Irrelevant, da Spekulation in alle Richtungen.
  • Im zweiten Teil der Review befassen sich die Autoren mit den positiven Auswirkungen von Sport auf die Funktion des Immunsystems. Interessant dabei ist u.a. der Verweis auf eine Reihe von Studien, die zeigen, dass einzelne Trainingseinheiten geeignet sind, die durch Impfungen ausgelösten Immunantworten zu verbessern. Dabei kann diese Verbesserung allerdings durchaus selektiv sein. Bei einer Studie mit Pneumokokken-Impfungen verbesserte sich die Immunantwort auf einen Teil der durch die Impfungen abgedeckten Stämme, auf andere aber nicht. Außerdem spielen für den Effekt vermutlich weitere Faktoren, wie Alter und Geschlecht, eine Rolle. Es ist also nicht sicher, dass Sport einer Impfung die Immunantwort verbessert - aber nicht unwahrscheinlich. Sport nach der Impfung schadet aber offenbar der Immunantwort eher nicht, kann durchaus sogar einen Nutzen haben - der wäre allerdings abzuwägen gegen andere Risiken. Im Zuge der Covid-Impfkampagnen wurde das Thema auch gelegentlich erörtert und es gab durchaus in den Medien vereinzelt Artikel, die die darauf hinwiesen, dass Sport eventuell auch die Immunreaktion bei Covid-Impfungen verbessern könnte (erinnere mich an einen entsprechenden Artikel im WSJ), viel Beachtung haben diese Stimmen aber nicht gefunden.
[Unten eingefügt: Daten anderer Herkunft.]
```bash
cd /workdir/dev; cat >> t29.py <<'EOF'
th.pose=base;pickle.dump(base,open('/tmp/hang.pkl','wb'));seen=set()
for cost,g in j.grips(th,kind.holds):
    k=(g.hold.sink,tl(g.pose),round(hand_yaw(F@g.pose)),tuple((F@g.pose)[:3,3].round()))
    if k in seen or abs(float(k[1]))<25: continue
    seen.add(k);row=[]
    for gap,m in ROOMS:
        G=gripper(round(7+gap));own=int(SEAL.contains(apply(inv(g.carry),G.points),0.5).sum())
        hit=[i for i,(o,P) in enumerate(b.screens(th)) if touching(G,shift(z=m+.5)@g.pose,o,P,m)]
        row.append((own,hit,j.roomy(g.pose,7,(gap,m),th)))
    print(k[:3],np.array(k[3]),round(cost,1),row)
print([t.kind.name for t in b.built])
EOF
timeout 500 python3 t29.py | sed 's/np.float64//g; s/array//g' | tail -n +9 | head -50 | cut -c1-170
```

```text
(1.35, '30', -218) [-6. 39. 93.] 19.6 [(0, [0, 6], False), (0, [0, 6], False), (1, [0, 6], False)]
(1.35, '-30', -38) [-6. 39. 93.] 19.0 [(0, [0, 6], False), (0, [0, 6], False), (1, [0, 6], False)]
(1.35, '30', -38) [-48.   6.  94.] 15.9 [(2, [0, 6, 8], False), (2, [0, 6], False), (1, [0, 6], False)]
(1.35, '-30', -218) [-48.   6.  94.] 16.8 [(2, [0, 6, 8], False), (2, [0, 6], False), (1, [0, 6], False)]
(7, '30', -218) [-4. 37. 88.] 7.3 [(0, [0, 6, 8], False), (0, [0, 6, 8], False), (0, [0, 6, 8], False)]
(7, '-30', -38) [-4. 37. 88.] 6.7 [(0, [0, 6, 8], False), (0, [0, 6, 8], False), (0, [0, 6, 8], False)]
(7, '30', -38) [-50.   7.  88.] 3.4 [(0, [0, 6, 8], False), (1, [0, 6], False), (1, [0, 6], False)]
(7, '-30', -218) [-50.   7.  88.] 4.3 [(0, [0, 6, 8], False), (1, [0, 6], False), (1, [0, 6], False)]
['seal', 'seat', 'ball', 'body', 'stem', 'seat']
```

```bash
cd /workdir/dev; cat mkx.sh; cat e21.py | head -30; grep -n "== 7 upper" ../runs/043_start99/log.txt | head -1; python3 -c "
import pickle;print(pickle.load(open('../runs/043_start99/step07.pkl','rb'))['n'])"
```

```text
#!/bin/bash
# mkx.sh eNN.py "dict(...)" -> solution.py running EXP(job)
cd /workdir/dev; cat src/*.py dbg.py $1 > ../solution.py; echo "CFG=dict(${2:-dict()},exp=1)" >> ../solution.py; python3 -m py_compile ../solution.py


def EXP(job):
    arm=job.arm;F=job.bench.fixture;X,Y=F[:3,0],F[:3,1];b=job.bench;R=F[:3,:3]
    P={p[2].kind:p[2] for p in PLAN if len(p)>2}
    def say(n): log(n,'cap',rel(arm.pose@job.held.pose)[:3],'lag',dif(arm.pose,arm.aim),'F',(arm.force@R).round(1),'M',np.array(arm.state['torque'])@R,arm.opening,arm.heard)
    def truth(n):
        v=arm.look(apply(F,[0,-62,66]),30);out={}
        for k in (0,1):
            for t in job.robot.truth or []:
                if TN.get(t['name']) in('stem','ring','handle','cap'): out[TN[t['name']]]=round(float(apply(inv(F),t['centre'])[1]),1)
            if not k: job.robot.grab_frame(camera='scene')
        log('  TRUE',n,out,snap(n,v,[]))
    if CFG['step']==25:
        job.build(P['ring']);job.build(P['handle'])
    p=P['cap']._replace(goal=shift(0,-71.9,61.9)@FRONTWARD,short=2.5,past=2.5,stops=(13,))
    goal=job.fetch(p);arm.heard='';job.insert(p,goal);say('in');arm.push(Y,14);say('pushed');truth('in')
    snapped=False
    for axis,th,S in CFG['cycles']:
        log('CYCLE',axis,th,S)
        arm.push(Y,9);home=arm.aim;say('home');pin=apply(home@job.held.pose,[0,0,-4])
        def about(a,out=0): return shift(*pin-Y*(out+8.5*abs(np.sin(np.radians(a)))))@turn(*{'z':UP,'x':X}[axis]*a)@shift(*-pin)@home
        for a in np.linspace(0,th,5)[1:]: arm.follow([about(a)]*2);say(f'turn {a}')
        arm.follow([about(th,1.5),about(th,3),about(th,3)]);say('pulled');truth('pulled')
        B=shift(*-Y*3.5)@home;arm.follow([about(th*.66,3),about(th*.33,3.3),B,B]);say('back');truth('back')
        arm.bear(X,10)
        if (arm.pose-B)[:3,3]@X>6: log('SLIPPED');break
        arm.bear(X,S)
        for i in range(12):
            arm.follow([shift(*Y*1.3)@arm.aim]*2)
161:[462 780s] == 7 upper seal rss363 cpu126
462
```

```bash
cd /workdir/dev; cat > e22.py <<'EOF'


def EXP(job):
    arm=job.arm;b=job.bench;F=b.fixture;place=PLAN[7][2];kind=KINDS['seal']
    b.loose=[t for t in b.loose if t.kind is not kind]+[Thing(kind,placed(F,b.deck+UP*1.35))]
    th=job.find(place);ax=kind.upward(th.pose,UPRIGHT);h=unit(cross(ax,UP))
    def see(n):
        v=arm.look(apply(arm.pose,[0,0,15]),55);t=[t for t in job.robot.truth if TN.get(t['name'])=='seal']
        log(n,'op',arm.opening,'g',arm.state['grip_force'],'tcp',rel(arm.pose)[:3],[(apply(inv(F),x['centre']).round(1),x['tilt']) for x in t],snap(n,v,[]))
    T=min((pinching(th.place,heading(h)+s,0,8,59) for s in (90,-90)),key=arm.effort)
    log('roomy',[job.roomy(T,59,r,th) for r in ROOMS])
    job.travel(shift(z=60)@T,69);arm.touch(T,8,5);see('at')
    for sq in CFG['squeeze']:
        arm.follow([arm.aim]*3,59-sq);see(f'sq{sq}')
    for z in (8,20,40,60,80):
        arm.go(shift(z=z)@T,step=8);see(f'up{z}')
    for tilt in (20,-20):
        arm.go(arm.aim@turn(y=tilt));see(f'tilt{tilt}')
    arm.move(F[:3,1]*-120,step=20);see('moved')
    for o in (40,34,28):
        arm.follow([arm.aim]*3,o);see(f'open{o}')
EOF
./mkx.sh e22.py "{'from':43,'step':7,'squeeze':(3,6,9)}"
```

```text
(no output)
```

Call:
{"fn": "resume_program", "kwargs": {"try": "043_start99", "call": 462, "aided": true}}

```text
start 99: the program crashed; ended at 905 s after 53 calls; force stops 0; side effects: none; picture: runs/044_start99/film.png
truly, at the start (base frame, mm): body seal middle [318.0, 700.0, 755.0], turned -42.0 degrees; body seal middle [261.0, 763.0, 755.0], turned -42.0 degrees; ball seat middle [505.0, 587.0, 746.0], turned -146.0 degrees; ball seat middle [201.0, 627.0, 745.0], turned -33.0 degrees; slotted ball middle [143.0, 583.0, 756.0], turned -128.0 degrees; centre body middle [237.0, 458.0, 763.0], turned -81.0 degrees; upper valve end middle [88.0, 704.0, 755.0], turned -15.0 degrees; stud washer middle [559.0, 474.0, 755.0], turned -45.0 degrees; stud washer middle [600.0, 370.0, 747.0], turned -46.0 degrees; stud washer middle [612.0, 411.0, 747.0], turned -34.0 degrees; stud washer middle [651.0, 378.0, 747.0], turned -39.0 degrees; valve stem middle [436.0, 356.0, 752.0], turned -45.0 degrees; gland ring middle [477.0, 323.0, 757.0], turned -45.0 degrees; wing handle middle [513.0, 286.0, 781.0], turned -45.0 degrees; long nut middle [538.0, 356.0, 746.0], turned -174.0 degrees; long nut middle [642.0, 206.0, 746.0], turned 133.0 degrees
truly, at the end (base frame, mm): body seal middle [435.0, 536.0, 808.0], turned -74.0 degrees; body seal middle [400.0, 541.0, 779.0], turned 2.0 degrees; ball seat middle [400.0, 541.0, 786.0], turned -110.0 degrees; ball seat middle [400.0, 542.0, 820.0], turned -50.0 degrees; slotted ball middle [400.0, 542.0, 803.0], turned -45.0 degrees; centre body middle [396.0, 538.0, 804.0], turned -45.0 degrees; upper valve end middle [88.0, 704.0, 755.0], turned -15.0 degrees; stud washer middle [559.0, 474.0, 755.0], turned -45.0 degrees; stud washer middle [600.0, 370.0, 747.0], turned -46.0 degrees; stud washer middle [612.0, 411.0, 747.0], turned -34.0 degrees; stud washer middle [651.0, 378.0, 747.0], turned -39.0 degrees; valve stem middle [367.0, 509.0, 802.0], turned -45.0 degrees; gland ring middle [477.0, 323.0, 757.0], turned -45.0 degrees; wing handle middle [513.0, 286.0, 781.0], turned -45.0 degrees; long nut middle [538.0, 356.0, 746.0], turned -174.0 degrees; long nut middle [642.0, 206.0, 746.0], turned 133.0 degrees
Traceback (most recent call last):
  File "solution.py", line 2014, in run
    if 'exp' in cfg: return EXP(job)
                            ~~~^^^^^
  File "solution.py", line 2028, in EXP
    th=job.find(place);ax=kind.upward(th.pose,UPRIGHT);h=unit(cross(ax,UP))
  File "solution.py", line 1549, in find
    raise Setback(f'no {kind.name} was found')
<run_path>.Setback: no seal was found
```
Fazit: Auch wenn ich einiges nicht bewerten kann, ist das in der Summe eine spannende Arbeit. Es ist vielleicht zu früh, die „Open-Window"-Hypothese ganz zu begraben, die Review zeigt aber, dass es zahlreiche Einflussfaktoren gibt, die bislang meist ignoriert wurden. Falls es das „Open Window“ überhaupt geben sollte, ist das Fenster vermutlich sehr, sehr viel kleiner als manchmal suggeriert. Zudem sind die positiven Wirkungen von Sport auf das Immunsystem in der öffentlichen Wahrnehmung deutlich "unterbelichtet." Das sagt nicht nur was über den Stand der Forschung, sondern vor allem auch etwas über vorherrschende gesellschaftliche Argumentationsmuster, die sehr dadurch geprägt sind, Gründe zu finden, warum Sport potenziell gefährlich oder schädlich sein könnte.
Leider verpassen die Autoren offenbar die Chance, das Phänomen erstmal rein statistisch zu untersuchen. Beispielsweise hätte man eine grosse Anzahl von Pros, resp. deren medizinischen Helfer ("Sportmediziner") befragen können bezüglich des Auftretens von Infekten im Kontext von Trainings- und Wettkampfbelastungen. Man hätte zusätzlich eine grössere Anzahl von ambitionierten Freizeitsportlern befragen können.

Beispielsweise lässt sich ja über die "akute Traingsbelastung" (ACL) recht schön aufzeigen, ob eine Überlastung im Sinne der Theorie des offenen Fensters vorliegt. Und wenn man die Krankheitstage auf dem gleichen Graphen einzeichnet, kann man vermutlich bereits optisch feststellen, ob ein Zusammenhang besteht oder nicht.